Dean forced his eyes from the page to where Sam was slowly rising, eyes on the thick piece of paper he was holding. The paper fell over his hands, enough that Dean could see the headline of the newspaper. It looked like the full edition, the perfect, missing piece to their puzzle. "Yeah, Sammy?" he said.
Sam began to read in a solemn tone, and Dean's stomach began to drop.
"'Mr. Deventon's body was discovered in the main room of the suite, just near the door. The axe in his hands was soaked with blood, and the blood trail from the weapon led straight to the master bedroom, where his wife was found on the bed, eviscerated.'" Sam looked up from the paper, face pale. "Dean, we've been after the wrong guy," he said.

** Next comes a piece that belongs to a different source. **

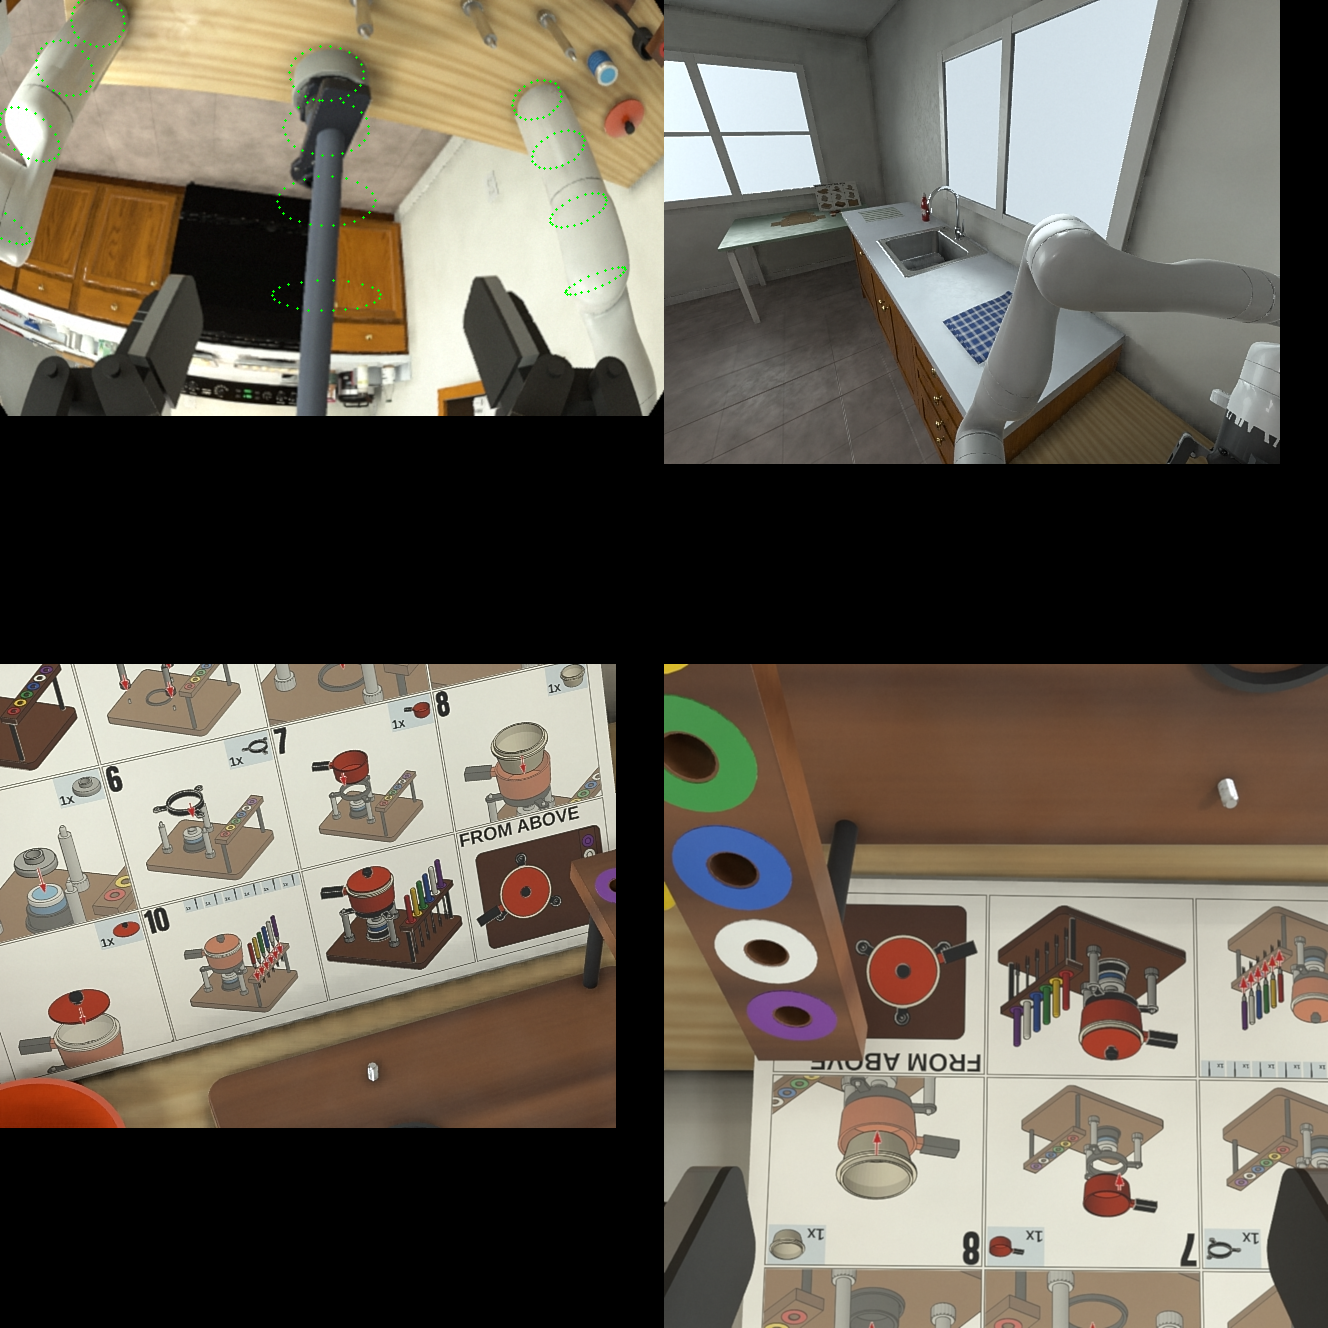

"I know," Dean managed, before turning back to the diary and the last words Rita had written. The usually impeccable handwriting was hurried and messy, the page stained with bloody fingerprints.
god I don't understand, and he's screaming at me, trying to get the bathroom door unlocked, someone help me please he's out of his mind, Will's out there with an axe and I'm bleeding and oh god I don't want to die, I don't want to die someone pleas
The 'e' in please trailed off, the pen dragged across the page. Dean slowly raised his eyes back to Sam and swallowed hard. "He's not our missing body," he said. "He murdered all of them. Which means-"
Sam didn't say anything, leaving Dean to cut himself off. Which meant that the body could be anywhere, basement to the top. God knew what he'd done with the other woman.
The silence was broken by Bethany's scream.